Thursday, March 22, 2012

God's Love Fills Me Up

I know this may all sound crazy. I am grieving over the loss of my daughter but I am learning how God fills me up with the love of my family.
I could beat myself up about not learning this lesson while Shanny was here. She wanted so much to see me be a real grandma. I wasn't ready then. I was still trying to find me in all of my ignorance. I hadn't reached out to the Lord totally. I hadn't let go, and I hadn't held on. I was on the fence about my faith, my beliefs, my worth and my value to God or anyone else. How could my being a grandma really matter? But to Shanny it did. I couldn't see what she saw..I couldn't see the smile of the child that would warm my heart, or the tear that would break my heart. I couldn't grasp the strength in the hand of the child, or the gentle hug that would give me strength. Shanny knew. She tried to tell me. I wouldn't listen. I was busy, tired, or found an excuse. But Shanny tried. I love her for trying. I hope she loves me for finally learning. I am getting it and loving it!
Shared an evening in the park with 7 out of 8 of my little Blessings, my Angel #2 and My son (in law).
We had such fun! I'm not sure who was more exhausted by the end of the evening-the kids or us! We ran, we rolled, we jumped, we climbed, we flew and we creeped..and then we did it again!
It was Evie's 8th Birthday and she got her ears pierced..big girl. She is a beautiful girl with a spirit to match. She reminds me of her mama. I love the way she is who God has made her to be! She loves hard, plays hard and when she lets you into her heart and shares her little self, she has beautiful thoughts and ideas. She has helped me in my journey. Evie shared with me her secrets on  how to handle some of my anger issues. Good stuff, Evie. She teaches me when I am with her, as do all my grand-Angels, about God's pure love. His ability to heal through time and fill me up with His goodness by opening my heart to my grand children and accepting their gifts of unconditional love.
There is something so special about holding a child's hand and hearing them sing..one,two,three..swing me, grandma! It melts my heart every time..
I watched them on the playground with other kids and thought, what a fine job their parents are doing. They all played with other kids, shared nicely, took turns and watched out for each other. My heart was overflowing with love and warmth.
Through my grief and sadness-God provides. He teaches me daily through others, especially the children, for they are pure of heart. His love is endless and His mercy is great!
We celebrated Evie's birthday with cupcakes at her school, a few gifts from family and friends, new pierced ears..but I am the one who received a beautiful gift. Another cherished memory to tuck away.
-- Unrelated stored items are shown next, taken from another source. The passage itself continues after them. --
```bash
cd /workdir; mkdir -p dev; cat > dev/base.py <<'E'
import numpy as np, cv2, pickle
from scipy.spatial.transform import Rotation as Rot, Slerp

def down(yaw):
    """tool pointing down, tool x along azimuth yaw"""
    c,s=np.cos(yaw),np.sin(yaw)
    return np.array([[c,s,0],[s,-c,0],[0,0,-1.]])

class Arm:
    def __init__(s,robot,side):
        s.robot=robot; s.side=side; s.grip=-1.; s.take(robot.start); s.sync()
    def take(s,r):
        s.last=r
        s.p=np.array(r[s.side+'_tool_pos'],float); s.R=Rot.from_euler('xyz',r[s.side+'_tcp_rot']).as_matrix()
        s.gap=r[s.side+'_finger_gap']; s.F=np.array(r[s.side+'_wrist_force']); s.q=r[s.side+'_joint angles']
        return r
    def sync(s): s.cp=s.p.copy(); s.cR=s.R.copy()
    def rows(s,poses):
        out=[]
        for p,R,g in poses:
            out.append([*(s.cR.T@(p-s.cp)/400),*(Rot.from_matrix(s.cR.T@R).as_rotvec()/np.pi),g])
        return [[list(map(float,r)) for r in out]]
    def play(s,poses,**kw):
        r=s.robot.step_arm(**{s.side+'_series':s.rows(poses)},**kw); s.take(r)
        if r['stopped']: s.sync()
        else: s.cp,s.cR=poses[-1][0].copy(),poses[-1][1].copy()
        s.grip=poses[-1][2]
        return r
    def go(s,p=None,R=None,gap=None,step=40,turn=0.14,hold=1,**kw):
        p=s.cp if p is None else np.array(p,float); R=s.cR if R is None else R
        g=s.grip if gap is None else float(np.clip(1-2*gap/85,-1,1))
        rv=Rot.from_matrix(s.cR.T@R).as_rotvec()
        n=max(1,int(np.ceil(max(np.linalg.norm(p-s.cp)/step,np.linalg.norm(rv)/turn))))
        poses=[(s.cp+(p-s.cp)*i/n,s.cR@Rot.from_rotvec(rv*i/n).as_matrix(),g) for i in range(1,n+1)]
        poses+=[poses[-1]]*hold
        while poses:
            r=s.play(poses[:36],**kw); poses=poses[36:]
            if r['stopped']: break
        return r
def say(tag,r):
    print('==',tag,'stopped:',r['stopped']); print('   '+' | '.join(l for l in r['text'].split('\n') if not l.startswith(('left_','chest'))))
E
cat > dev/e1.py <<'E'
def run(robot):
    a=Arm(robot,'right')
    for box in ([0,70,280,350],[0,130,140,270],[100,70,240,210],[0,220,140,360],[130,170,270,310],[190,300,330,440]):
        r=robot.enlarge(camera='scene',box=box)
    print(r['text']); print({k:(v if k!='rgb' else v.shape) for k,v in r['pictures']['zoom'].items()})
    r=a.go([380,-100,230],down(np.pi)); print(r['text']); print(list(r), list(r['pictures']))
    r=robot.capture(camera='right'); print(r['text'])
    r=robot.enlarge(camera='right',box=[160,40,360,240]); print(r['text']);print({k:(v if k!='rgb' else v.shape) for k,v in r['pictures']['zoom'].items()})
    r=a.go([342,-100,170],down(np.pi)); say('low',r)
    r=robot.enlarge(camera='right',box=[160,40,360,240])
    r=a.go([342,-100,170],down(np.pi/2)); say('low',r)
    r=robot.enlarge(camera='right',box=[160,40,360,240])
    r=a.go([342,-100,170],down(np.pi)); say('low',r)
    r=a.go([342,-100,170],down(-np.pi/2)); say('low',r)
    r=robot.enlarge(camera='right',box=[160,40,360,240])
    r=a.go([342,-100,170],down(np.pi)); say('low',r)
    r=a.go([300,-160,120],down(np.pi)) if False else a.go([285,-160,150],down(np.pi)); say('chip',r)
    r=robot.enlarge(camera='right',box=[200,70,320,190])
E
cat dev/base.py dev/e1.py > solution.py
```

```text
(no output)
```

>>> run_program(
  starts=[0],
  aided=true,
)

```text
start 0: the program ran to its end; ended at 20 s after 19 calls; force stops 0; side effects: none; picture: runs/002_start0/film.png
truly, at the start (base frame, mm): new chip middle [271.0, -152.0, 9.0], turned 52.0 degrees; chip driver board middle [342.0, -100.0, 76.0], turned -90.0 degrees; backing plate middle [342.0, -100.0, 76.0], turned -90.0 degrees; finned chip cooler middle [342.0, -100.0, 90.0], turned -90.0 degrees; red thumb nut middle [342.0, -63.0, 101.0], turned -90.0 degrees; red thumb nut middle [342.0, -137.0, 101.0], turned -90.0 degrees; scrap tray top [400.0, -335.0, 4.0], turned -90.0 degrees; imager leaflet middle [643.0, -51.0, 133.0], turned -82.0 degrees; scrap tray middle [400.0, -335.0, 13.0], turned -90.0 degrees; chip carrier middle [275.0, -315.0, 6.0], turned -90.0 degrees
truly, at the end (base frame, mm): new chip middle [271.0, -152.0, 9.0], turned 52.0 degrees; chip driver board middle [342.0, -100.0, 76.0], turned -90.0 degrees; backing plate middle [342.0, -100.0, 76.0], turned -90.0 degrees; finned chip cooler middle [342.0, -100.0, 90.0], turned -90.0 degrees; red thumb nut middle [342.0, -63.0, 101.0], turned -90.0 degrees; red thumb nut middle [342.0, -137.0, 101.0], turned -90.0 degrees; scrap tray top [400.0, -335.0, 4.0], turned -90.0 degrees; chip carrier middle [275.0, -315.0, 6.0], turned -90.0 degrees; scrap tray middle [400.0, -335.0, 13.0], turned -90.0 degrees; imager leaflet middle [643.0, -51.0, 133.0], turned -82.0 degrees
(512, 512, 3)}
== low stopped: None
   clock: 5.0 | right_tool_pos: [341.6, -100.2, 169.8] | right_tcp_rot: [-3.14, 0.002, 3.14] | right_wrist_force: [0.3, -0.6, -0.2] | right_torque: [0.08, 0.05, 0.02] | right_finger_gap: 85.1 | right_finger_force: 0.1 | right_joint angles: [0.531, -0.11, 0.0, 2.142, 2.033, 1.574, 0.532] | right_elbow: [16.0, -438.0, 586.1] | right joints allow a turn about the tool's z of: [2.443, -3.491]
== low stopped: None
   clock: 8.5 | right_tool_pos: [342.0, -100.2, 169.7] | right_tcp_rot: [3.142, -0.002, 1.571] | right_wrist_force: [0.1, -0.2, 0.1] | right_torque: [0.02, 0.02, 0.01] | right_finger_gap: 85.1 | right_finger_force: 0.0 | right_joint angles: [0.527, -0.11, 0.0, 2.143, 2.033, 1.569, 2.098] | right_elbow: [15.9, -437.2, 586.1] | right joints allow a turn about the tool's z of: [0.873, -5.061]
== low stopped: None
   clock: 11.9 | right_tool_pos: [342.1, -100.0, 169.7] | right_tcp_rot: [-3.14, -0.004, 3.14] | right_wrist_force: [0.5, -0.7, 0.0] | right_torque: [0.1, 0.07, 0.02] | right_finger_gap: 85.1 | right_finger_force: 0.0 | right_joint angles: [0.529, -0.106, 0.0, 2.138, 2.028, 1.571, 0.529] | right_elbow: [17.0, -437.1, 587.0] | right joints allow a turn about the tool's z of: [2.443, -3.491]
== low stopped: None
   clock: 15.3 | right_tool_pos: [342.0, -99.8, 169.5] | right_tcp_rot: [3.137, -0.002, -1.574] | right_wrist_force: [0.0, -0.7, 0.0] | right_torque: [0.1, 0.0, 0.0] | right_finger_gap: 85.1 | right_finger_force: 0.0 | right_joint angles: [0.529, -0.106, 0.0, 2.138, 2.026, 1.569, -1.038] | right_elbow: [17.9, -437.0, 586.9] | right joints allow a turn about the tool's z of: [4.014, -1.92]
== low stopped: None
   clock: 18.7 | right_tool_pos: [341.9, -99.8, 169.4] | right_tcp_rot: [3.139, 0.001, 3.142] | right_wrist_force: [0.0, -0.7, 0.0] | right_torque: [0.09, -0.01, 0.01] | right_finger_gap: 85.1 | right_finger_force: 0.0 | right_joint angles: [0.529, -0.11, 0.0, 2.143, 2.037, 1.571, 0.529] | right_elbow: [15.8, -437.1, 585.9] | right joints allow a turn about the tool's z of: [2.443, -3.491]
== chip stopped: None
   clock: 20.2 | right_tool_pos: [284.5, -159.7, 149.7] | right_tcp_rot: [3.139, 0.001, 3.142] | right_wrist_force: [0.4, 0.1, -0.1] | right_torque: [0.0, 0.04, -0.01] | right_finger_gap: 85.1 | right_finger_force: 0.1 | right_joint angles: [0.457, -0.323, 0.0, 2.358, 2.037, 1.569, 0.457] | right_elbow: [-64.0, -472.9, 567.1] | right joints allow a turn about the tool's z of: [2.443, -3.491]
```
Thank you, Lord. Your love fills me up and my heart overflows! Today I will be grateful for this hectic chaos. It is grand! I will relish the craziness and the fun! I will remember my youth and linger in the past a moment or two, breathe deeply of the scent of childhood and what memories are there. I will praise You for the goodness of my children and my grand children. They are so precious to me, Lord. Thank you, for your patience with me in realizing my priorities. Thank you for not giving up on me but for providing me with opportunities to grow in the art of being a "good grandma."
Thank you for the blessings you send me each and every day, Lord..in the form of daily life.
Lord, I pray for the day when I might see You and bow before Your Heavenly throne and thank you
for Your very special love and how You filled me up!